On 13/01/15 23:31, Boris Ostrovsky wrote:
> On 01/12/2015 10:43 AM, David Vrabel wrote:
>> From: Jenny Herbert <jennifer.herbert@xxxxxxxxxx>
>>
>> Introduce gnttab_unmap_refs_async() that can be used to safely unmap
>> pages that may be in use (ref count > 1).  If the pages are in use the
>> unmap is deferred and retried later.  This polling is not very clever
>> but it should be good enough if the cases where the delay is necessary
>> are rare.
>>
>> The initial delay is 5 ms and is increased linearly on each subsequent
>> retry (to reduce load if the page is in use for a long time).
>>
>> This is needed to allow block backends using grant mapping to safely
>> use network storage (block or filesystem based such as iSCSI or NFS).
>>
>> The network storage driver may complete a block request whilst there
>> is a queued network packet retry (because the ack from the remote end
>> races with deciding to queue the retry).  The pages for the retried
>> packet would be grant unmapped and the network driver (or hardware)

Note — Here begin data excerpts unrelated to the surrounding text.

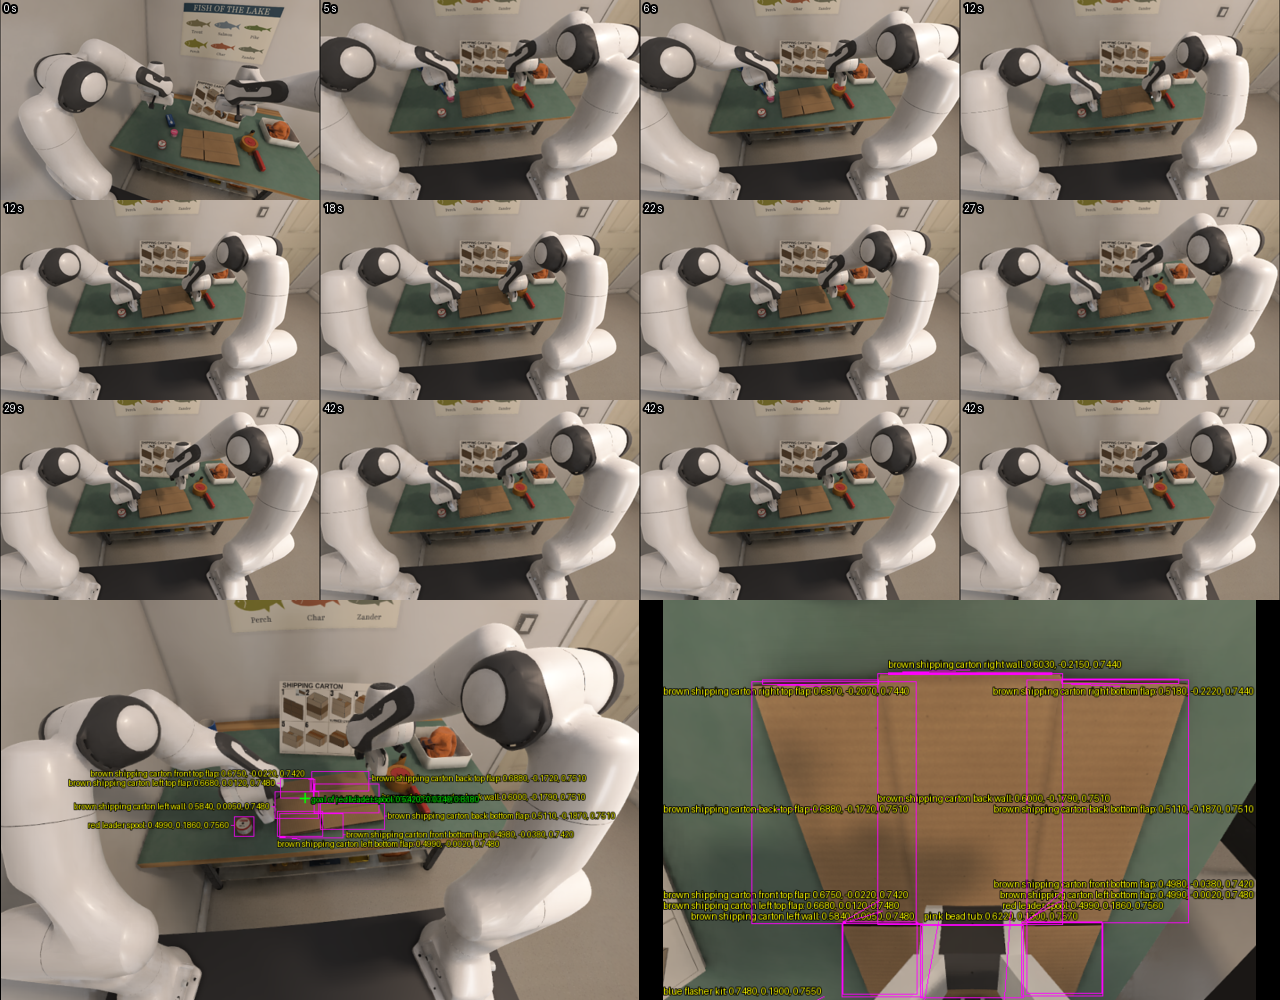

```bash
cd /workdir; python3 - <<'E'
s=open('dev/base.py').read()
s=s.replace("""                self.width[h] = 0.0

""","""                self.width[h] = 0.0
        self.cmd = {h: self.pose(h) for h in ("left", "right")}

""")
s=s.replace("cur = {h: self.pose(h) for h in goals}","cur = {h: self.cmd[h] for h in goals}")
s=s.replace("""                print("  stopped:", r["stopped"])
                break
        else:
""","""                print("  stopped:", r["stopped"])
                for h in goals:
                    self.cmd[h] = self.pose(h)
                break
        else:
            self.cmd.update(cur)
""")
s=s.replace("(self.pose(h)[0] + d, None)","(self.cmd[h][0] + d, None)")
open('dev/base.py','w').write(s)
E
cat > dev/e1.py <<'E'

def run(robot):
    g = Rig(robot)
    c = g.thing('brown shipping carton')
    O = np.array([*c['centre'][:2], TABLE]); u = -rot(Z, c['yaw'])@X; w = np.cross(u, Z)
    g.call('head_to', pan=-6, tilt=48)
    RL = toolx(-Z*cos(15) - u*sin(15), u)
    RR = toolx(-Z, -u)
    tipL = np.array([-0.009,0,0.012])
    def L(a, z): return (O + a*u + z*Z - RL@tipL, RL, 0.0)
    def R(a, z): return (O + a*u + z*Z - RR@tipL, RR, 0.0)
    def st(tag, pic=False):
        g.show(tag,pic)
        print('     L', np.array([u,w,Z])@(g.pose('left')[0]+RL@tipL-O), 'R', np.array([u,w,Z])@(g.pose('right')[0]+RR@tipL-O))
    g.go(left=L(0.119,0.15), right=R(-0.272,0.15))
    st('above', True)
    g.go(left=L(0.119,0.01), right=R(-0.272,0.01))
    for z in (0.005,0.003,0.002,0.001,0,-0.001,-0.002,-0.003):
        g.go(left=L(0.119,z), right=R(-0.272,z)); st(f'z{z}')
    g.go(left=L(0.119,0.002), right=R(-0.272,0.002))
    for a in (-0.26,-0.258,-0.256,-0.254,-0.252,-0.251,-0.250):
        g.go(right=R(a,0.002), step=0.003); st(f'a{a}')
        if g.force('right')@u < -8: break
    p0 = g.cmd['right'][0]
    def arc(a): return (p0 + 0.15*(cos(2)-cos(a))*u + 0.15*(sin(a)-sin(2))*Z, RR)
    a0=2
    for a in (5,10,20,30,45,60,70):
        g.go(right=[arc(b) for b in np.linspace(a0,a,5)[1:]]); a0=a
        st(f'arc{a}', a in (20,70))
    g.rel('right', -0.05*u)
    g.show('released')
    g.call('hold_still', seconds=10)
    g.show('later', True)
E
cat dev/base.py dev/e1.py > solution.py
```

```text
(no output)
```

>> would access the unmapped page.
[...]
>> --- a/drivers/xen/grant-table.c
>> +++ b/drivers/xen/grant-table.c
>> @@ -42,6 +42,7 @@
>>   #include <linux/io.h>
>>   #include <linux/delay.h>
>>   #include <linux/hardirq.h>
>> +#include <linux/workqueue.h>
>>     #include <xen/xen.h>
>>   #include <xen/interface/xen.h>
>> @@ -817,6 +818,49 @@ int gnttab_unmap_refs(struct
>> gnttab_unmap_grant_ref *unmap_ops,
>>   }
>>   EXPORT_SYMBOL_GPL(gnttab_unmap_refs);
>>   +#define GNTTAB_UNMAP_REFS_DELAY 5
>> +
>> +static void __gnttab_unmap_refs_async(struct gntab_unmap_queue_data*
>> item);
>> +
>> +static void gnttab_unmap_work(struct work_struct *work)
>> +{
>> +    struct gntab_unmap_queue_data
>> +        *unmap_data = container_of(work,
>> +                       struct gntab_unmap_queue_data,
>> +                       gnttab_work.work);
>> +    if (unmap_data->age != UINT_MAX)
>> +        unmap_data->age++;
>> +    __gnttab_unmap_refs_async(unmap_data);
> 
> Should there be a termination condition if pages are never (for some
> definition of "never") released? Return -ETIMEDOUT in done()? Or at
> least print a warning once?

There's not really any sensible error handling that can be done on such
a timeout.  We can't complete the original request and we can't just
forget about it.  Also, any such timeout would be to aid debugging a bug
elsewhere in the system so I'd prefer not to add it until it's needed.